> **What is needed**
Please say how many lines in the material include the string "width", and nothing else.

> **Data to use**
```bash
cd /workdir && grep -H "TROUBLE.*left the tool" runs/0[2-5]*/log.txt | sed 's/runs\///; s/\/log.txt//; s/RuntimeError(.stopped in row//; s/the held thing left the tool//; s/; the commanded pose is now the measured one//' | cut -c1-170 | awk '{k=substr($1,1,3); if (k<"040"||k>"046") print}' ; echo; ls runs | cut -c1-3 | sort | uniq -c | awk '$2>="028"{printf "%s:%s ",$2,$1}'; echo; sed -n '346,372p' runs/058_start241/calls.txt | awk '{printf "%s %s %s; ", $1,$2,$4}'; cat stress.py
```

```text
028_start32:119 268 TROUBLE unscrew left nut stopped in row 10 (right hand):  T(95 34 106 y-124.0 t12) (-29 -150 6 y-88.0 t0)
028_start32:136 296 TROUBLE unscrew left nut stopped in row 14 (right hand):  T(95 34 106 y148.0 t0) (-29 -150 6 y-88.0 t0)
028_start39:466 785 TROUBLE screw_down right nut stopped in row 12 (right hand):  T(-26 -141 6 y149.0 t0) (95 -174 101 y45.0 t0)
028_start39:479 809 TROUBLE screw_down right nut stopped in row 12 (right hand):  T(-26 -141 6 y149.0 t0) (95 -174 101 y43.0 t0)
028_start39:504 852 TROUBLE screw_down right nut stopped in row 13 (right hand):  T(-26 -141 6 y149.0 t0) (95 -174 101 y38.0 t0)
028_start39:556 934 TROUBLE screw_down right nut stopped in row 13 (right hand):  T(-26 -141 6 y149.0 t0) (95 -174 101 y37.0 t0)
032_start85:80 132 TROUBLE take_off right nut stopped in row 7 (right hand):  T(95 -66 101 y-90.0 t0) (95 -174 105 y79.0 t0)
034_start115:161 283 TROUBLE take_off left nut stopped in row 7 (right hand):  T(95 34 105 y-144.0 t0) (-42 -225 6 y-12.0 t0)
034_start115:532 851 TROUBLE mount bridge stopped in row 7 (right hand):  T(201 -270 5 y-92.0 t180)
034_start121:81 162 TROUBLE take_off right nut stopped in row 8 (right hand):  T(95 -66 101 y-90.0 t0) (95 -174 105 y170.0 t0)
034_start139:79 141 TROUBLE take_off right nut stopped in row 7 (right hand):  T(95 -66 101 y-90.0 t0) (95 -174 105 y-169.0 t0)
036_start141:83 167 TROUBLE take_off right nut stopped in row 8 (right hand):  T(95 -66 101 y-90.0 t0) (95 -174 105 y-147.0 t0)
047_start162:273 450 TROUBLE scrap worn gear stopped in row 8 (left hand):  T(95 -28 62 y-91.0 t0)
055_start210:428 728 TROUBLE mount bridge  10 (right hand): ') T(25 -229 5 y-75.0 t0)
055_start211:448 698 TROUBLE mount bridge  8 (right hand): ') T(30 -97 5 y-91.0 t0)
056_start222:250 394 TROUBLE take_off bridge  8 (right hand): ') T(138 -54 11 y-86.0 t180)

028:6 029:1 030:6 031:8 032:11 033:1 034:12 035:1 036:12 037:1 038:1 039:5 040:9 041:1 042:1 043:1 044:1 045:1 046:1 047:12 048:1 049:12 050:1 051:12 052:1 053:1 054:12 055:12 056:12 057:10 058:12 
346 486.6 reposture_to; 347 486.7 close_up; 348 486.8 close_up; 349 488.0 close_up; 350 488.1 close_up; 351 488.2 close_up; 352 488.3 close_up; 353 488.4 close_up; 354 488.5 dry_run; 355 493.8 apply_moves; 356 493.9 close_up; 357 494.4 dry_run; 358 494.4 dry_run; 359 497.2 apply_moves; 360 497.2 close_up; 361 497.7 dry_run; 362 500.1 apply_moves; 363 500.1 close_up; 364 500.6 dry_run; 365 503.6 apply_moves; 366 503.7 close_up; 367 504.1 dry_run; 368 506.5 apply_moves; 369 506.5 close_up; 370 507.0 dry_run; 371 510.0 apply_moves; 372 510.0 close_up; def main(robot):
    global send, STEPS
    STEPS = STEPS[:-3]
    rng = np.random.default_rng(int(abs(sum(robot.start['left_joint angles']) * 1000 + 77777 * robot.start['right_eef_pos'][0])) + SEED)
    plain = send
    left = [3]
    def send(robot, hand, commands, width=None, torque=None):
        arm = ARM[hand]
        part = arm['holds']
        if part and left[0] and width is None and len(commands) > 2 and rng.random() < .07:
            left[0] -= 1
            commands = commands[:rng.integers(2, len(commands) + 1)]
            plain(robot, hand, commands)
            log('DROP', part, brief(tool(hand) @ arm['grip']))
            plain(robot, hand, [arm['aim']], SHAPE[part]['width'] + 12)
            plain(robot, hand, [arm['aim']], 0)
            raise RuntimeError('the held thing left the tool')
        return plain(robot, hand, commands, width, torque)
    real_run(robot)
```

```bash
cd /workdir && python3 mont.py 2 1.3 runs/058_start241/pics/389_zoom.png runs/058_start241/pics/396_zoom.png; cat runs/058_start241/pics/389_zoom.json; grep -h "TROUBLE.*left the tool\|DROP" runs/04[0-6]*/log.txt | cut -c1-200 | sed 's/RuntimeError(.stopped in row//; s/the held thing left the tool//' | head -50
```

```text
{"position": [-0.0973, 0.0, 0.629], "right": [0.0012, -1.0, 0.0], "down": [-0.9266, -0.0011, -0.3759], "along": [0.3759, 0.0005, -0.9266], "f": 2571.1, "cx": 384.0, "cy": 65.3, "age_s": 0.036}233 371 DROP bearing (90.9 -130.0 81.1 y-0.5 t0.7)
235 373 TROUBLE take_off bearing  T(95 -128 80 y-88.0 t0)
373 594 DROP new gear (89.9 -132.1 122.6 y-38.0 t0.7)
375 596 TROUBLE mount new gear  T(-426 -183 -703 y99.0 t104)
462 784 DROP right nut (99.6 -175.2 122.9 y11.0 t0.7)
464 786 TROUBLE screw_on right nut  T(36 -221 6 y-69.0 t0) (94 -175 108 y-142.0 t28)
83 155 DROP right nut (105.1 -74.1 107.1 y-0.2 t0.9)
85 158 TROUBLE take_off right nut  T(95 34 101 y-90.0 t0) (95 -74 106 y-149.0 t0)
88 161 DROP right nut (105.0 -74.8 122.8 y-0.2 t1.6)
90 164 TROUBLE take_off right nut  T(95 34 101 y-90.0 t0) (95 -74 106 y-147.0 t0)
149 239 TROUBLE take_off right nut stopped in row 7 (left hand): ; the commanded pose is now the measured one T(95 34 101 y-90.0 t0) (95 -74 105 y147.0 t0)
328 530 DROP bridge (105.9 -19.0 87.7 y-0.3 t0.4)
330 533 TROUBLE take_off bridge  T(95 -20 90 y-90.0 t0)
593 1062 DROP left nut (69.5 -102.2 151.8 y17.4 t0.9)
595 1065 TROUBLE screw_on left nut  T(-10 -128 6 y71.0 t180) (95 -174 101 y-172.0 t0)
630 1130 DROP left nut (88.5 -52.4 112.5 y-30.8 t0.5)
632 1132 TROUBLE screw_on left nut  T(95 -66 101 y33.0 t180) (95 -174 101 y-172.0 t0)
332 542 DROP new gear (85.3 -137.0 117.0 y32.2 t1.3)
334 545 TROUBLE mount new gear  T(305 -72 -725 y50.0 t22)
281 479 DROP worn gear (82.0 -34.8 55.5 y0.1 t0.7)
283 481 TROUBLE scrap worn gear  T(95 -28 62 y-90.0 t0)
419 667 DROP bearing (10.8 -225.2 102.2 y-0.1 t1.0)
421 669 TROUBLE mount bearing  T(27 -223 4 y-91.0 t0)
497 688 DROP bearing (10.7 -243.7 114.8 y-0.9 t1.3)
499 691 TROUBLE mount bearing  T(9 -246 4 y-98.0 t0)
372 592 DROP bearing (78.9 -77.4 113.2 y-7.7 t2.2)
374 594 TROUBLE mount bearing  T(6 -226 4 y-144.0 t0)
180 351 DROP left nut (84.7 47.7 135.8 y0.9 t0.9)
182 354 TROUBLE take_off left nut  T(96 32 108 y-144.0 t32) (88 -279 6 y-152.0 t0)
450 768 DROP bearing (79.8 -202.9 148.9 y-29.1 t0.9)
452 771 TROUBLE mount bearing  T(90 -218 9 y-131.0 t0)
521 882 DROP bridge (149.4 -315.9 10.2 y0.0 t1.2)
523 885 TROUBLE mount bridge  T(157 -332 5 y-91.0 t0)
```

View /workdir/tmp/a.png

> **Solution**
4